Un artículo de revisión de 2018 de Anke Hoffmann, del Museo de Historia Natural de Berlín, y Dietmar Spengler, del Instituto Max Planck de Psiquiatría de Múnich, resumió la evidencia de que las mitocondrias podrían mediar las respuestas estructurales y funcionales del cerebro al estrés de la vida temprana y servir como «un sustrato subcelular en el proceso de programación.» Las pruebas experimentales de las conexiones entre la función mitocondrial y la salud mental son todavía provisionales y tienen importantes limitaciones, pero son lo suficientemente sólidas como para convencer a los científicos de que hay que profundizar en ellas.
El cruce de las mitocondrias
Un misterio que todavía se está investigando rodea los detalles de lo que ocurre con las mitocondrias bajo el estrés. La mejor conjetura de Picard es que comienza cuando un desencadenante del estrés hace que las células de las glándulas suprarrenales liberen la hormona cortisol. Dentro de esas células, las mitocondrias sintetizan la hormona (con la ayuda de otro orgánulo, el retículo endoplásmico) convirtiendo el colesterol en cortisol. A continuación, el cortisol viaja por todo el cuerpo a través de la sangre. Unos receptores especializados llevan el cortisol al núcleo de las células, donde activa unos 1.000 genes para ayudar a las células a prepararse para la respuesta de «lucha o huida». Pero los receptores también transportan parte del cortisol entrante a las mitocondrias, donde interactúa con el ADN mitocondrial y hace que la producción de energía sea más eficiente.

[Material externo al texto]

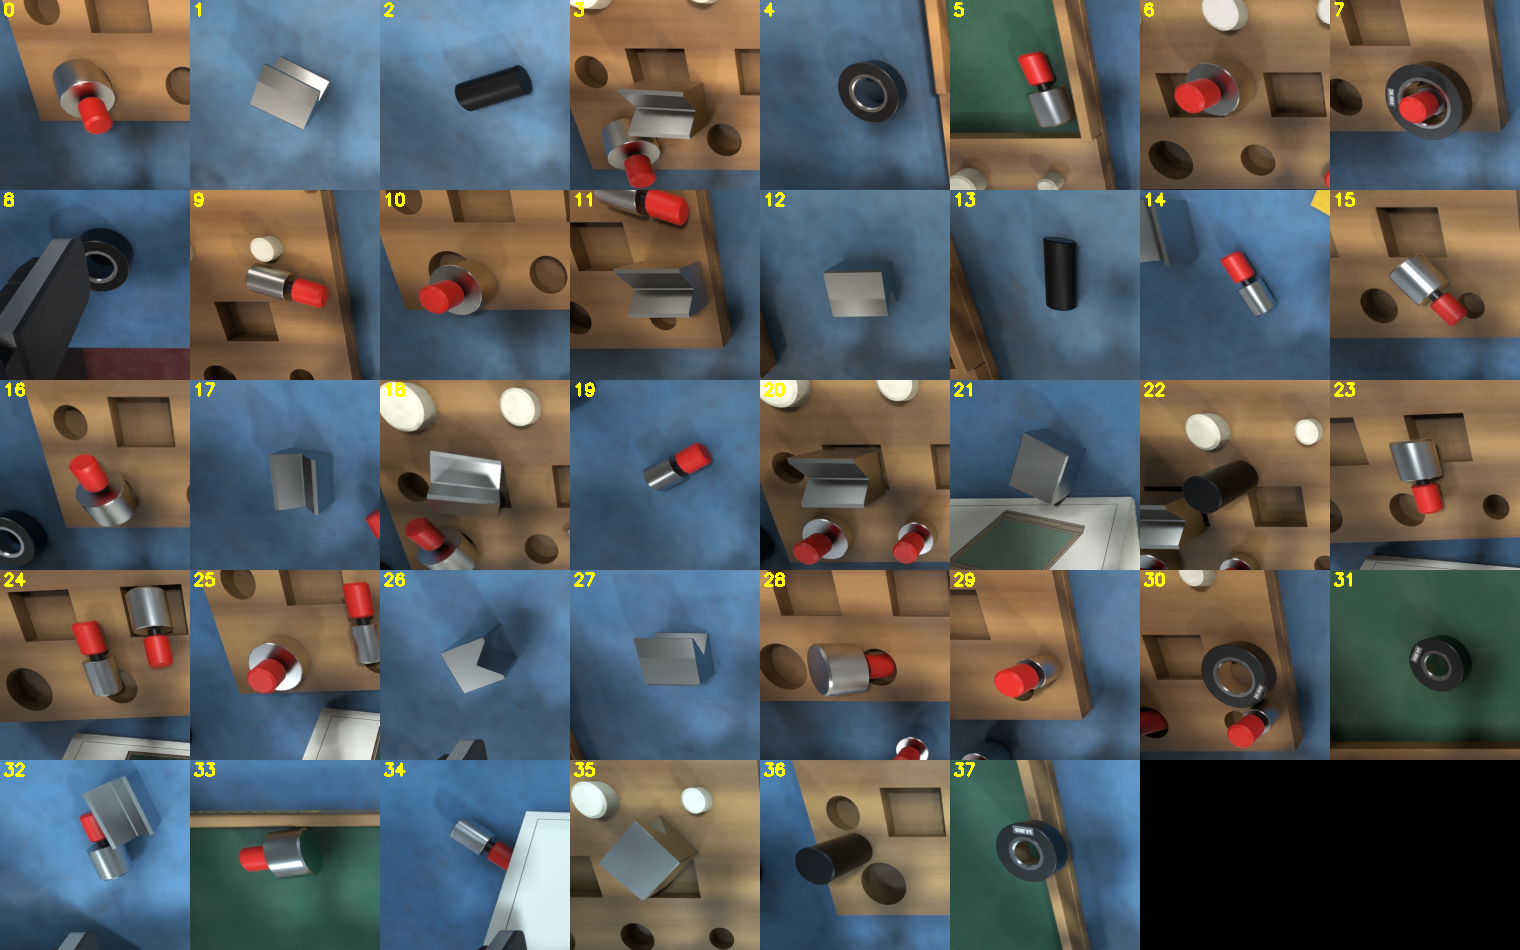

En efecto, las mitocondrias de las glándulas suprarrenales producen la hormona del estrés, y ésta viaja a otras mitocondrias de todo el cuerpo, provocando una respuesta integrada al estrés. «Se crea una hermosa comunicación mitocondrial entre órganos de la que no se ha hablado mucho ni se ha desarrollado», afirma Picard.
A medida que las mitocondrias se ajustan en respuesta a esas señales, pueden cambiar de forma, pasando de ser un frijol a una estructura alargada en forma de espagueti, separarse o fusionarse entre sí. La interrupción de estos procesos de fusión y fisión puede provocar daños en la célula e incluso su muerte. Picard compara esta alteración con el aislamiento social: cuando las mitocondrias no pueden hablar entre sí, les va peor.
Determinar cómo afecta el estrés a las mitocondrias de las células cerebrales suele implicar el sacrificio de animales, una práctica que obviamente queda descartada en el caso de los humanos. No obstante, los pocos estudios que han encontrado formas de explorar el problema en personas han hallado indicios de una relación.
Uno de ellos fue un estudio de 2019 en Psiconeuroendocrinología, dirigido por Caroline Trumpff, investigadora postdoctoral en el laboratorio de Picard. Ella y sus colaboradores Anna Marsland y Brett Kaufman, de la Universidad de Pittsburgh, observaron una pequeña muestra de adultos sanos de mediana edad y encontraron una asociación entre el estrés psicológico agudo y un rápido aumento de segmentos cortos de ADN mitocondrial que flotan fuera de las células. Estos fragmentos de ADN mitocondrial se liberan normalmente durante eventos dañinos relacionados con lesiones o enfermedades. El efecto fue más pronunciado en los hombres que en las mujeres.
Identificar cómo se produce ese tipo de daño mitocondrial relacionado con el estrés es un trabajo en curso. Una explicación probable es que la sobreactividad de las mitocondrias en respuesta al estrés hace que generen más moléculas denominadas especies reactivas de oxígeno, que pueden ser tóxicas para las células, dijo Sandi.